Sezon Formuły 1 jeszcze na dobre się nie rozpoczął, ale większość zespołu już musi układać sobie plany związane na kolejny rok. Wszystko ze względu na ogromne zmiany w przepisach, która sprawią, że rywalizaca powinna nabrać nowych rumieńców.
Szef zespołu Ferrari nie wyklucza, że rozwój modelu SF1000 może zostać porzucony bardzo szybko. Jeżeli okaże się, że Vettel i Leclerc nie będą w stanie walczyć o mistrzostwo świata, wówczas cała uwaga zostanie skupiona na pracach związanych z zupełnie nowym bolidem.
Mattia Binotto: Jak bardzo nadrabianie strat w 2020 roku wpłynie na model na sezon 2021? To dobre pytanie. Uważam, że jest to kompromis, który należy znaleźć. Jesteśmy na bardzo wczesnym etapie sezonu i nie można go w całości poświęcić. Na samym starcie zamierzamy jak najmocniej naciskać, ponieważ będzie to czas na zrozumienie samochodu oraz jego słabych stron. Mam nadzieję, że będziemy mogli je wskazać jak najwcześniej.

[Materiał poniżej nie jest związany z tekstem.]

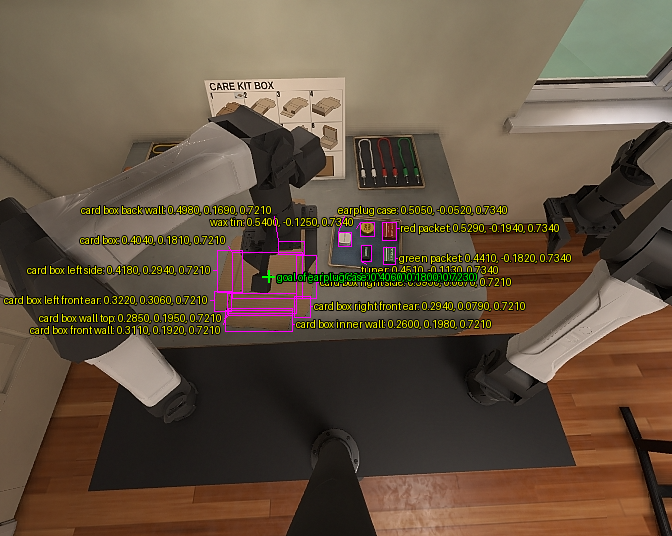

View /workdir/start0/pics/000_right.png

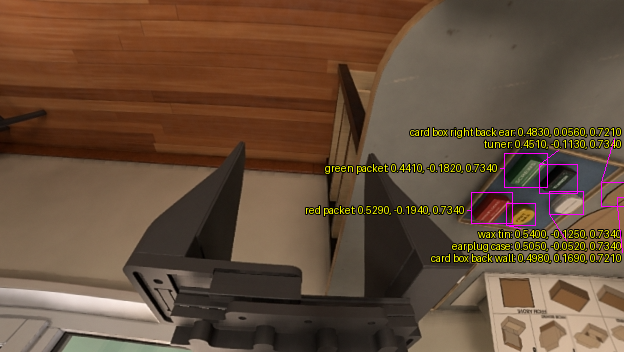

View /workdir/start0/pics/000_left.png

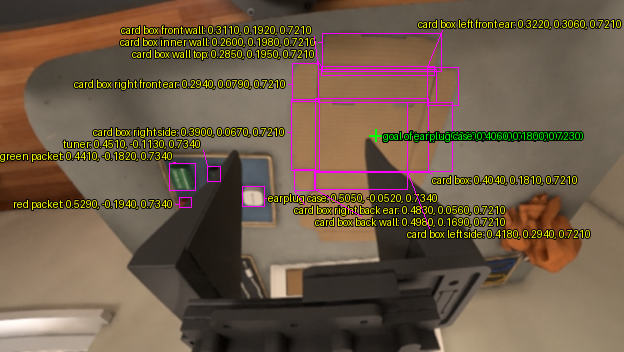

Na tę chwilę jednak nikt nie myśli o tym, aby składać broń na starcie i wszyscy z niecierpliwością czekają, aż zgasną wszystkie czerwone światła.
Mattia Binotto: Jeżeli po kilku wyścigach dostrzegę oraz zrozumiem, że nasza strata jest zbyt duża, wówczas być może rozważymy inny scenariusz. Mimo to teraz jest zbyt wcześnie. To było tylko kilka dni testów. Są rzeczy, którymi możemy zająć się w samochodzie, być może już wkrótce. W tej chwili zamierzamy realizować nasz plan, który zakłada sezony 2020 oraz 2021.